CNN published a report Tuesday night that said President-elect Donald Trump and President Barack Obama had been briefed on a two-page summary of a document that claimed Russians have compromising material on Trump.

Then BuzzFeed published the unverified 35-page document in full, further forcing other media outlets to make a choice: ignore a news item of interest to the general public or publish their own story on the unverified documents.

Most chose the latter, but that choice prompts further decisions. Should you specify allegations against Trump in the document? How far should you go to emphasize to readers that details in the document have not – and possibly cannot – be verified?

Poynter was quick to criticize BuzzFeed for publishing the full documents, calling the publication’s actions irresponsible and comparing them to WikiLeaks.

In a memo to staff, Ben Smith, editor-in-chief of BuzzFeed, said there is “serious reason to doubt the allegations,” but “publishing this dossier reflects how we see the job of reporters in 2017.”
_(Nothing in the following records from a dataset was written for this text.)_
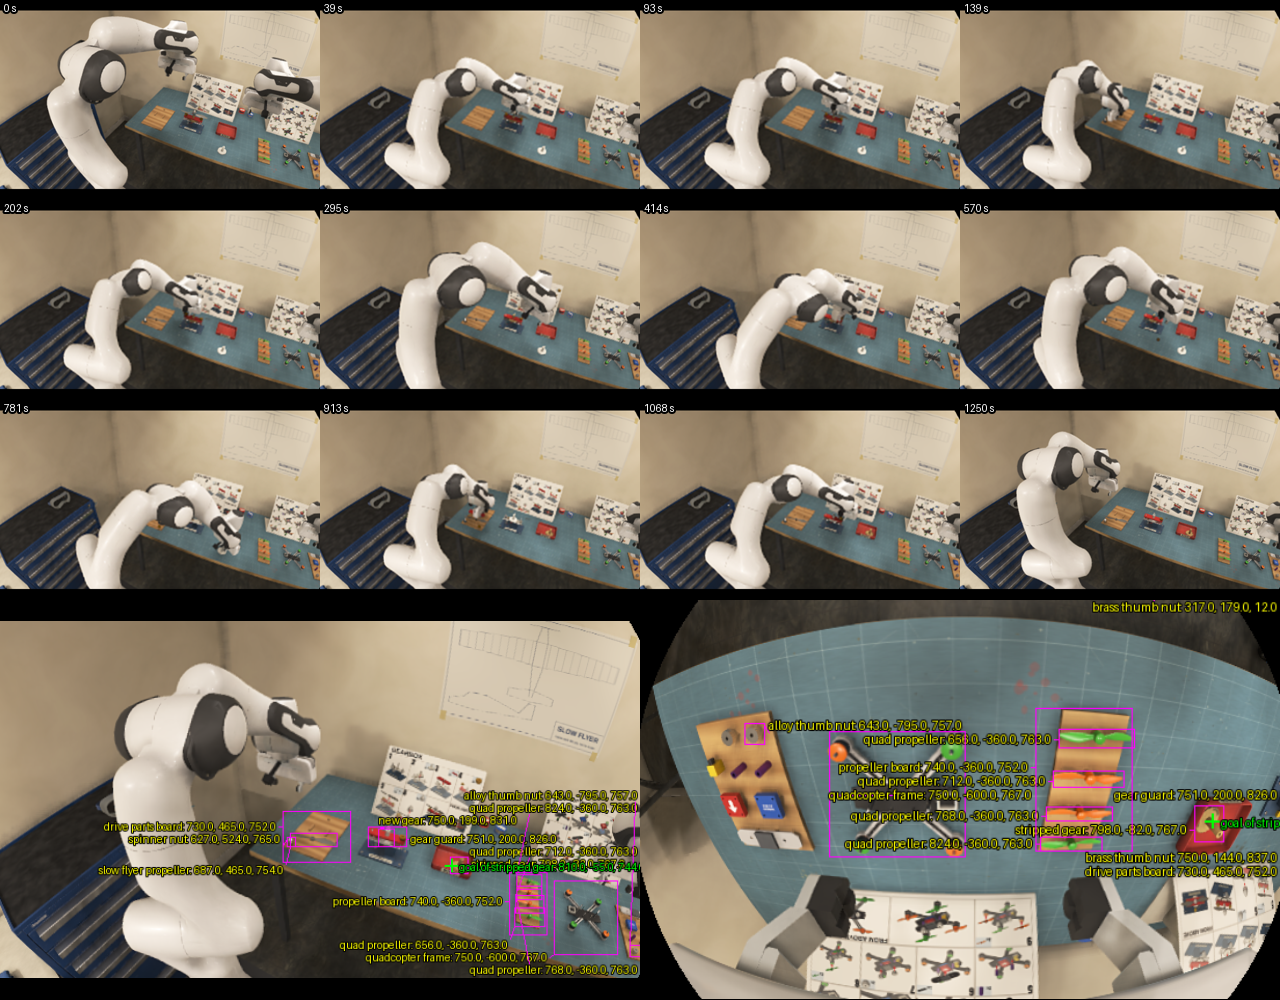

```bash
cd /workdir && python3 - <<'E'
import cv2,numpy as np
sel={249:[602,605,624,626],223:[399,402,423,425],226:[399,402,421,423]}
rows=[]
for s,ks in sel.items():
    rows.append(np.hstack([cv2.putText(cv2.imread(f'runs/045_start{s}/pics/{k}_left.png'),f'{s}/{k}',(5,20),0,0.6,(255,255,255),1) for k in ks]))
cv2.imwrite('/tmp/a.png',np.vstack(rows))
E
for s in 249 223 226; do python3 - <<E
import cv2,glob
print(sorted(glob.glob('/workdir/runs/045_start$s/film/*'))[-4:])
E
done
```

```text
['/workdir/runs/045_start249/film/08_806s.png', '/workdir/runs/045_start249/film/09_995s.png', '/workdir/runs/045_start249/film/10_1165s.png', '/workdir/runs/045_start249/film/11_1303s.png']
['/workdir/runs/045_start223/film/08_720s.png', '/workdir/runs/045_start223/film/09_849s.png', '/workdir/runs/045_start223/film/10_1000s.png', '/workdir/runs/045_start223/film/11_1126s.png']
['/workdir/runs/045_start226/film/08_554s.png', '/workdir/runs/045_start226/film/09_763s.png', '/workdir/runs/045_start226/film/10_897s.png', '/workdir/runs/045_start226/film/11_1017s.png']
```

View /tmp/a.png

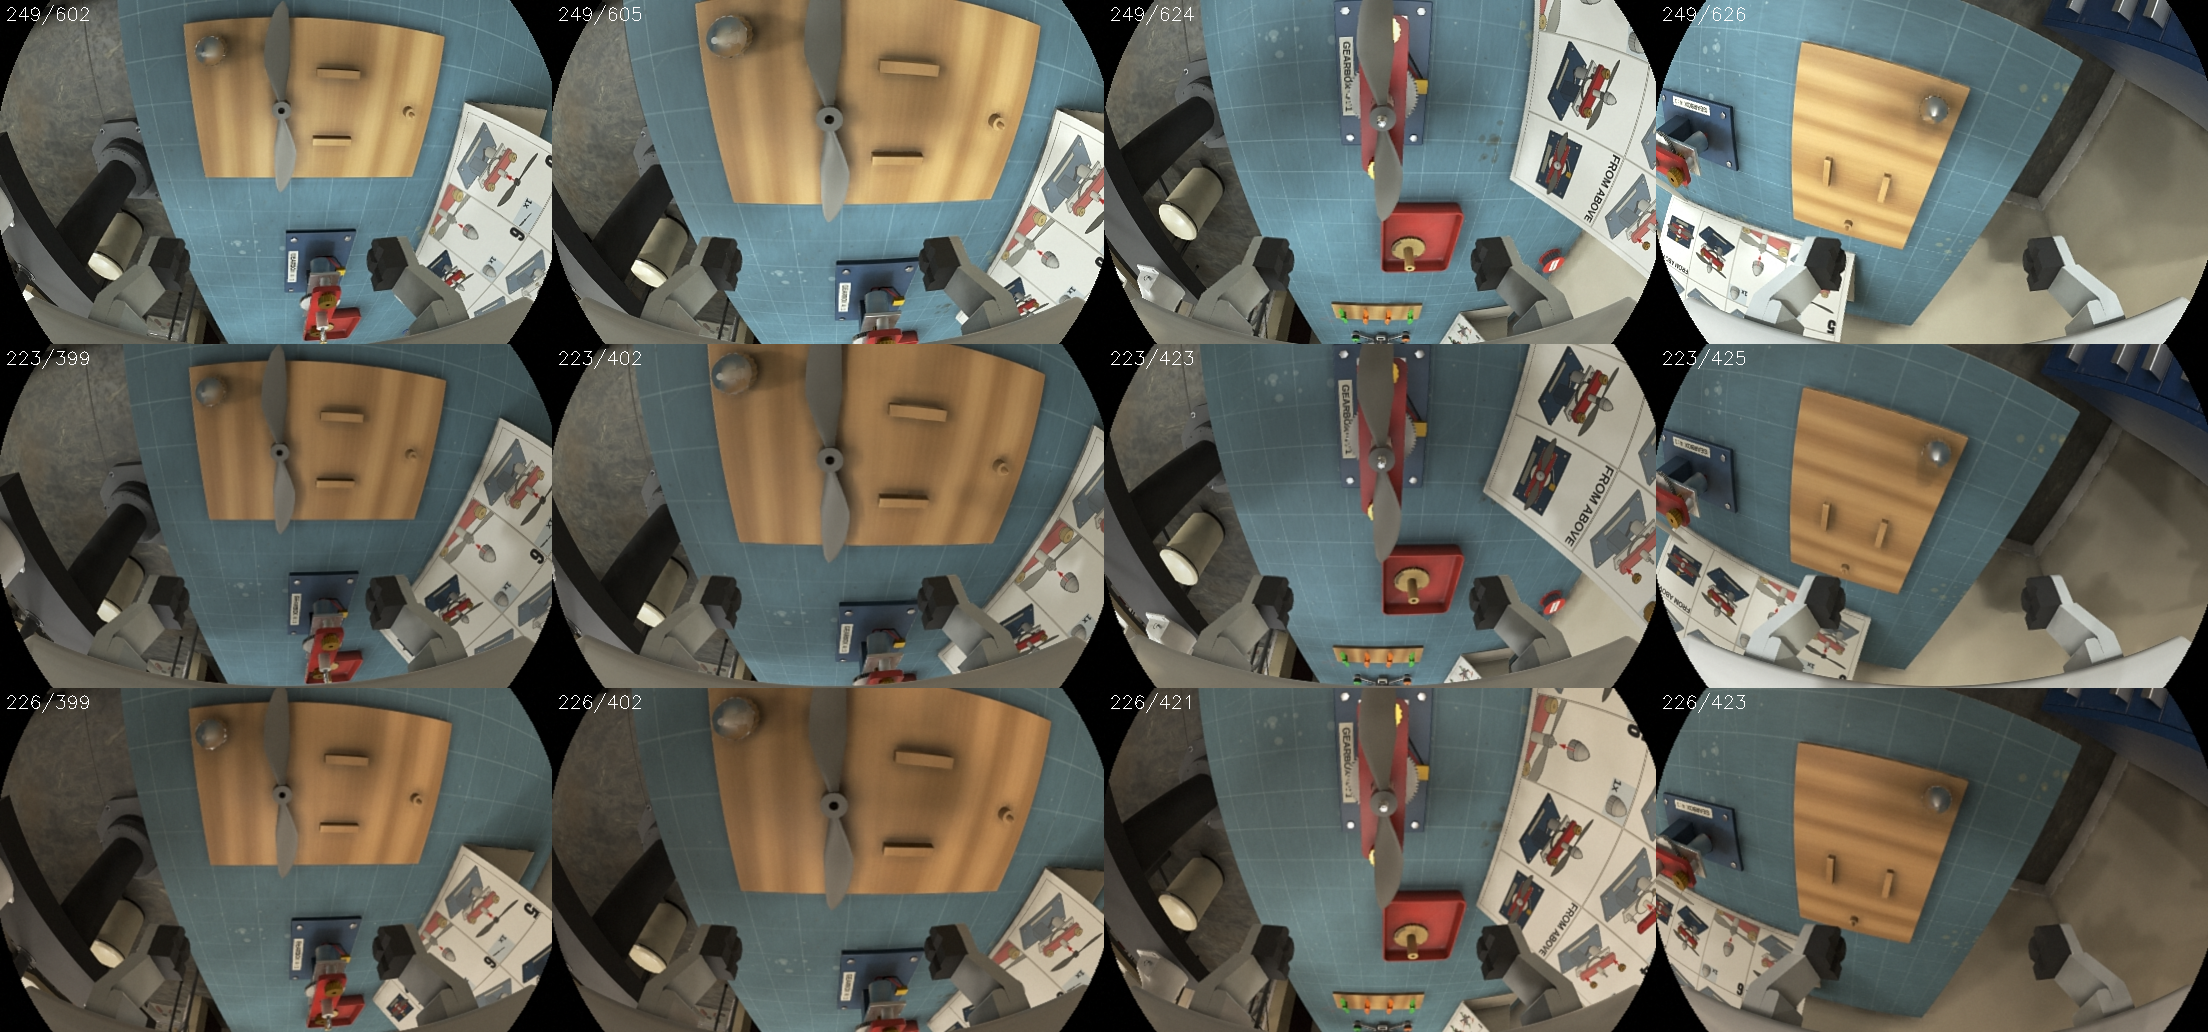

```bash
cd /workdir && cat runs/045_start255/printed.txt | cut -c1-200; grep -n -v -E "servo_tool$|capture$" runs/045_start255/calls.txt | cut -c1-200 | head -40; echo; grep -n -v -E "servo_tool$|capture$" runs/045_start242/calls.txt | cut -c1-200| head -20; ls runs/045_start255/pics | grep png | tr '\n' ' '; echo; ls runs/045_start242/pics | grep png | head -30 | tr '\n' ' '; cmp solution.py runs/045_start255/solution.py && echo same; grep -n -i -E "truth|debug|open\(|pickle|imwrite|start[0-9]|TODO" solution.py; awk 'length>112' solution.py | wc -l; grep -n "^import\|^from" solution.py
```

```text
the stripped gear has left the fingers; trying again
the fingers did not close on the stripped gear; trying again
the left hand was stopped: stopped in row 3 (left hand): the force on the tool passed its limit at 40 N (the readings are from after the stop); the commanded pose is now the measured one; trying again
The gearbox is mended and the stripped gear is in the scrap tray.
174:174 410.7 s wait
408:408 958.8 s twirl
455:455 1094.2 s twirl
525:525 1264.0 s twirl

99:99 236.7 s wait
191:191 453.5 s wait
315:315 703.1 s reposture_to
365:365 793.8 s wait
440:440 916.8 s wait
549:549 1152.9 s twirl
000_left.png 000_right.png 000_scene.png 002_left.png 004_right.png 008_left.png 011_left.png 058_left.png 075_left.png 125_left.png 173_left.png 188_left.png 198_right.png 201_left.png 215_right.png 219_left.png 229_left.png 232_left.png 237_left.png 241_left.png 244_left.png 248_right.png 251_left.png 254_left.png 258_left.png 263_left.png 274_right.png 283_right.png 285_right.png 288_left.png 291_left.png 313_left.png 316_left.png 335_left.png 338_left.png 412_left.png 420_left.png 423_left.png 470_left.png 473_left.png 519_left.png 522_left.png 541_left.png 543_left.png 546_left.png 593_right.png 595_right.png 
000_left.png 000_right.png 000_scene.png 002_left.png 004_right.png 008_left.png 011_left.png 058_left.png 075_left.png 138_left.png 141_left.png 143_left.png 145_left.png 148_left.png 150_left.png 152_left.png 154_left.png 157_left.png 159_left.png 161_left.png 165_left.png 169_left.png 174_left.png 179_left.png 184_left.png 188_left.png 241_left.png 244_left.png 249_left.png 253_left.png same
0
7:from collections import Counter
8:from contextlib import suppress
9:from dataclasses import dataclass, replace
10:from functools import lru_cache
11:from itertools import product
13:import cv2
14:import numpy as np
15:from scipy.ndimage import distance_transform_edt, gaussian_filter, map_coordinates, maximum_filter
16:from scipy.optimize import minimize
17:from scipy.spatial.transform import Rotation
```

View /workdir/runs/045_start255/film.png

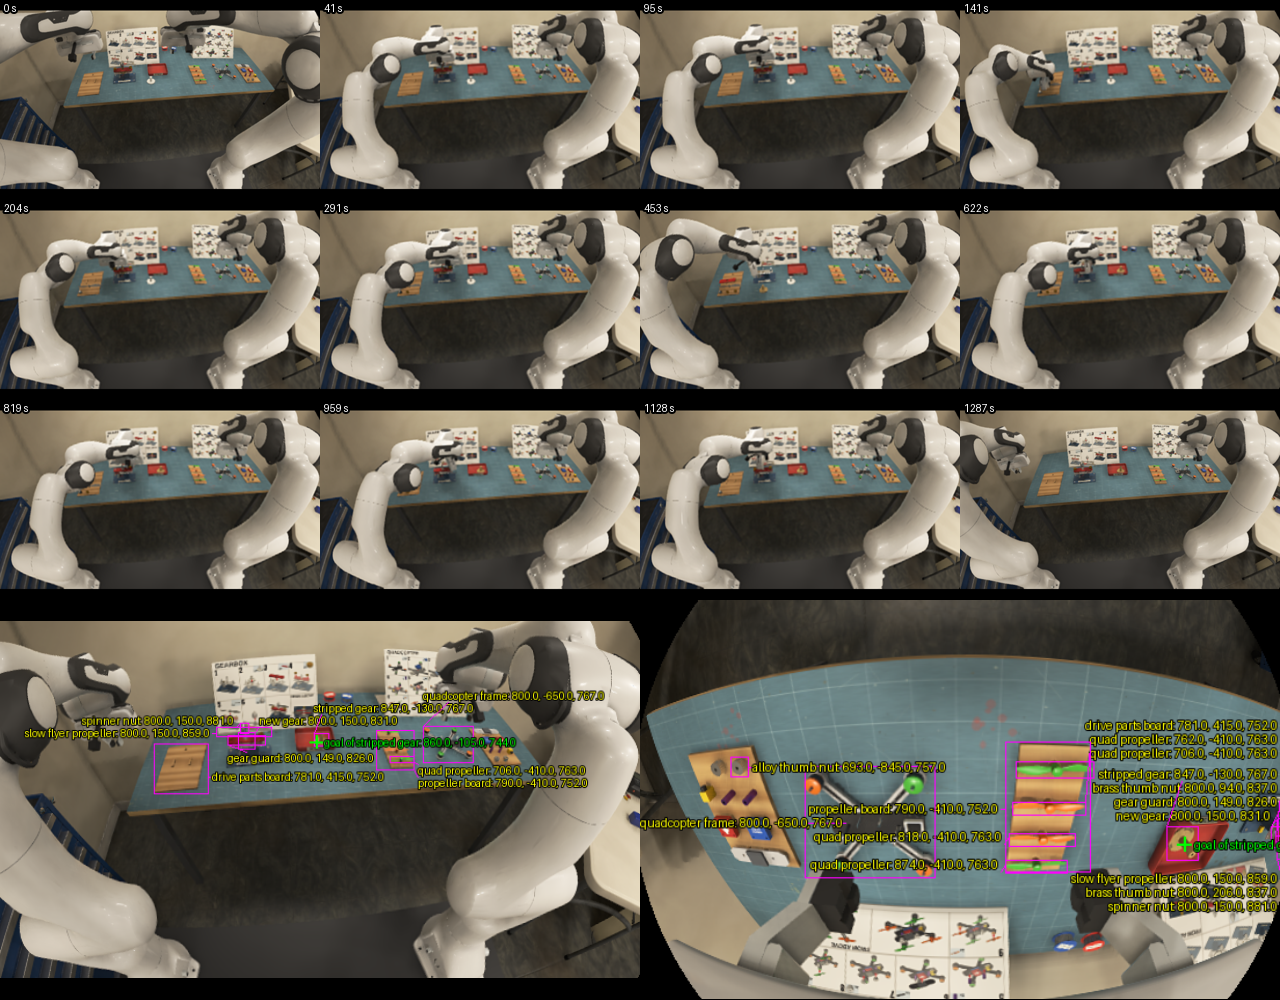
“The act of publishing the dossier in its entirety isn't journalism,” Kelly McBride wrote in Poynter. “Vetting the document and determining its veracity? That’s the work of journalists in 2017, or any other year.”

Here’s how other outlets handled the report:

  • The New York Times reported it had received the document earlier but had not published a story because reporters had been unable to verify the claims. They summarized the allegations in the dossier and included specific details.
  • The Washington Post reported it had received the document earlier and been unable to verify it. Reporters did not name specific details in the dossier but summarized allegations.
  • Mother Jones was the first to report on the document in October, when Sen. Harry Reid sent a letter to FBI Director James Comey about the “explosive information.” It summarized the report but did not include specific details.
  • The Guardian reported it had previously obtained the documents but was unable to verify them. Reporters summarized the dossier and named a few specific details.
  • The Associated Press did not say if it had previously received the report. Reporters summarized the allegations in the dossier but did not specify details.
  • Fox News did not say if it had previously received the report. It summarized the dossier but provided no details on the specific allegations.
  • McClatchy had received the document and reporters summarized the dossier’s allegations in one story that only detailed what had been verified. Additional stories provided details on the allegations.

Members of the Senate Intelligence Committee on Tuesday took turns questioning top intelligence officials, who say investigative agencies found compelling evidence of Russian cyber-hacking throughout the 2016 election cycle.